Beyond the immediate excitatory or inhibitory effects of feeding-related hormones and neurotransmitters, these factors can also exert long-term effects on hypothalamic neurons. In their Review, Lori Zeltser, Randy Seeley and Matthias Tschöp discuss plasticity of the neuronal circuits regulating energy balance. In this relatively new field, research has shown that the same signals can have different effects depending on whether they are received under fed or fasted conditions. The mechanisms behind the effects of metabolic state on feeding circuits are still under intense investigation, but evidence has emerged that both short- and long-term changes in metabolic state can lead to synaptic rearrangements and changes in the excitability of neurons in the hypothalamic circuit.
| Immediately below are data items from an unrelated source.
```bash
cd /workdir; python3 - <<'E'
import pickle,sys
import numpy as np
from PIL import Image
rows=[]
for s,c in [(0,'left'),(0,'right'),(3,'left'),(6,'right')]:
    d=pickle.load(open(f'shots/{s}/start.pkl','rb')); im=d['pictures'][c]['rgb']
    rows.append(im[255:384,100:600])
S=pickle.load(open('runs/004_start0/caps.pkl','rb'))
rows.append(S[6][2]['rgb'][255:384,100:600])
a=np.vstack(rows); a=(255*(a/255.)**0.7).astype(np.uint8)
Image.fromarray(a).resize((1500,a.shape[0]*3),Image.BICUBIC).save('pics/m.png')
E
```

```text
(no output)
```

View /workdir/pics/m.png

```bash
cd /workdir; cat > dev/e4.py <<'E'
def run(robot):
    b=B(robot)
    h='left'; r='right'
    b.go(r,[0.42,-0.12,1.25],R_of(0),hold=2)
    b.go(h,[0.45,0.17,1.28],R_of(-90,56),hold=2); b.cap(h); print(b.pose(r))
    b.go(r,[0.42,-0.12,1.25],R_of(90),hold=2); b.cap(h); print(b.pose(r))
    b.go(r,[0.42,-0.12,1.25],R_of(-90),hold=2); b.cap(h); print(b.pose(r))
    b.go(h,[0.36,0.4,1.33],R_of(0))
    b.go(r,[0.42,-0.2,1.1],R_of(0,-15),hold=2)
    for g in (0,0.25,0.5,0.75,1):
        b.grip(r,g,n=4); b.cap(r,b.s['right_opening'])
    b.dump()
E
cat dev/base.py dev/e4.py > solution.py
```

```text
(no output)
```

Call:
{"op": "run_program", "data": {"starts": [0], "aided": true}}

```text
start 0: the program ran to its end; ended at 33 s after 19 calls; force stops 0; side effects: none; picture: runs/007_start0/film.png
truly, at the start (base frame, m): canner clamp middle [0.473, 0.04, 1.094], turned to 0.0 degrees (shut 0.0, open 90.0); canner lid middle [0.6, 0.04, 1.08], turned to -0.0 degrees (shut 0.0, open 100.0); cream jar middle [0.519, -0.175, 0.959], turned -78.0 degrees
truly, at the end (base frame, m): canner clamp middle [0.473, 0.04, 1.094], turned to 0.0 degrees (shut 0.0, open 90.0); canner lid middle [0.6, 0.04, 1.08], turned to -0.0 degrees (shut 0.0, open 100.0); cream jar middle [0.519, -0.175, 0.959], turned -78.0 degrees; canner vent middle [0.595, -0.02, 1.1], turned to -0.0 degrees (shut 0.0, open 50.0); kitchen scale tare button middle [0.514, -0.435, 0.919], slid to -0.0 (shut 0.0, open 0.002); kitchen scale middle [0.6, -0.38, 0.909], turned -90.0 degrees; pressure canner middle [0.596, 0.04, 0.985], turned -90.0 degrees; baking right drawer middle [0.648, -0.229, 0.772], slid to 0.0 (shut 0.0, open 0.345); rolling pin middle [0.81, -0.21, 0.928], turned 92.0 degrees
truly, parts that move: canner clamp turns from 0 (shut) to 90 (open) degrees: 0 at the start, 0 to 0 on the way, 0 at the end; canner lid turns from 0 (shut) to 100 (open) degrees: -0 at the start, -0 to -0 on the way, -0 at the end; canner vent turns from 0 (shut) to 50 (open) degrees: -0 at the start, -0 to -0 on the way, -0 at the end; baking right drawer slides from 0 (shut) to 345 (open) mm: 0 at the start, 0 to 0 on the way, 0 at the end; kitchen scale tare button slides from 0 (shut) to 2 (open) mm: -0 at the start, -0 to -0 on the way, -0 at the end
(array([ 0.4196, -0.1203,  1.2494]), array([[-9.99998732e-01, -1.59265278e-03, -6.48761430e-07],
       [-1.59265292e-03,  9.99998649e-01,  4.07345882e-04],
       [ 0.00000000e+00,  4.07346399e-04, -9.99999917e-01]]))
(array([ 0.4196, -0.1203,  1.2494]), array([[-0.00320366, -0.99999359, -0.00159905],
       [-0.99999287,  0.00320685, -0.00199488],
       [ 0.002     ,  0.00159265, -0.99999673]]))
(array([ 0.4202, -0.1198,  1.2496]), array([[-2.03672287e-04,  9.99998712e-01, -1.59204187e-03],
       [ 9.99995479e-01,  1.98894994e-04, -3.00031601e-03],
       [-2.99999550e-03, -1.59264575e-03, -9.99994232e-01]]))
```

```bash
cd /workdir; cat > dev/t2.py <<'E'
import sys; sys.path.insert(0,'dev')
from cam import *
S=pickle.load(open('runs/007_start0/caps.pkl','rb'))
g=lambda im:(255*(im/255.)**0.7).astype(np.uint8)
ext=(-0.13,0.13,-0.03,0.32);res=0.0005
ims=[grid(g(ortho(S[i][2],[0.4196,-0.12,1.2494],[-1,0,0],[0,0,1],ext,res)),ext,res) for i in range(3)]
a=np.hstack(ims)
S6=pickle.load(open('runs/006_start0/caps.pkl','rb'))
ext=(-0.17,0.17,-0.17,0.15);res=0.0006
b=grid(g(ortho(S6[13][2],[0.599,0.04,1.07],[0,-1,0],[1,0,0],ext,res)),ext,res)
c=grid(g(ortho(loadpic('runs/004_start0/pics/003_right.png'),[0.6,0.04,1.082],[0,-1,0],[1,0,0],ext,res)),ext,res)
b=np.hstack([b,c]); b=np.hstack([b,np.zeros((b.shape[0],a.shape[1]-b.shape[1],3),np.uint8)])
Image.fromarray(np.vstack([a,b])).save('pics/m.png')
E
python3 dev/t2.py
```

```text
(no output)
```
Many of the neurotransmitters and hormones that regulate feeding behavior were originally identified through mouse genetic studies. Two spontaneous mutations in mice that resulted in severe obesity were traced to the genes encoding the hormone leptin and its receptor. Since then, modern mouse genetics has also allowed researchers to identify specific cell populations in which leptin and other signals are required to maintain energy homeostasis. On page 1343, Giles Yeo and Lora Heisler discuss what we have learned about the brain's regulation of appetite from genetic studies. In addition to highlighting the role of mouse genetics in dissecting which neurotransmitters and hormones act in distinct cell populations to regulate feeding behavior, they also discuss more recent attempts at using human genetics to identify new molecules that may be involved in maintaining energy balance. Although Mendelian forms of severe obesity in humans do exist, they are rare. Instead, recent genome-wide association studies have attempted to find genetic variations that contribute to common obesity. Several loci have been identified, although how these variations lead to obesity will have to be the focus of future study.

Despite the central role of the hypothalamus in energy balance, another circuit has recently received much attention. The comparison between the uncontrolled intake of food and drugs has led to a spotlight on reward circuitry and its contribution to the regulation of feeding behavior. Although parallels have been drawn between obesity and addiction in recent years, Ralph DiLeone, Jane Taylor, and Marina Picciotto argue that a more nuanced interpretation of the similarities and differences between these two diseases is warranted. In their Review, they discuss both similarities and differences in the responses to food and drugs of abuse, focusing on behavioral and circuit-level responses. Although the two fields of research may mutually benefit from comparisons of the two diseases, they urge caution in thinking of obesity as a food addiction.

Although our understanding of the brain regulation of feeding and energy balance has improved substantially in recent years, this has not yet translated into new treatments or therapies to mitigate obesity. As with many fields, further research seems to reveal ever more layers of complexity in the interaction between the brain and the body regarding the regulation of energy balance. Our hope is that these Reviews will inspire further research into the mechanisms underlying the central control of feeding and energy expenditure, which may lead to more promising treatments for obesity, and that they give our readers a glimpse of some of the exciting recent research in this field.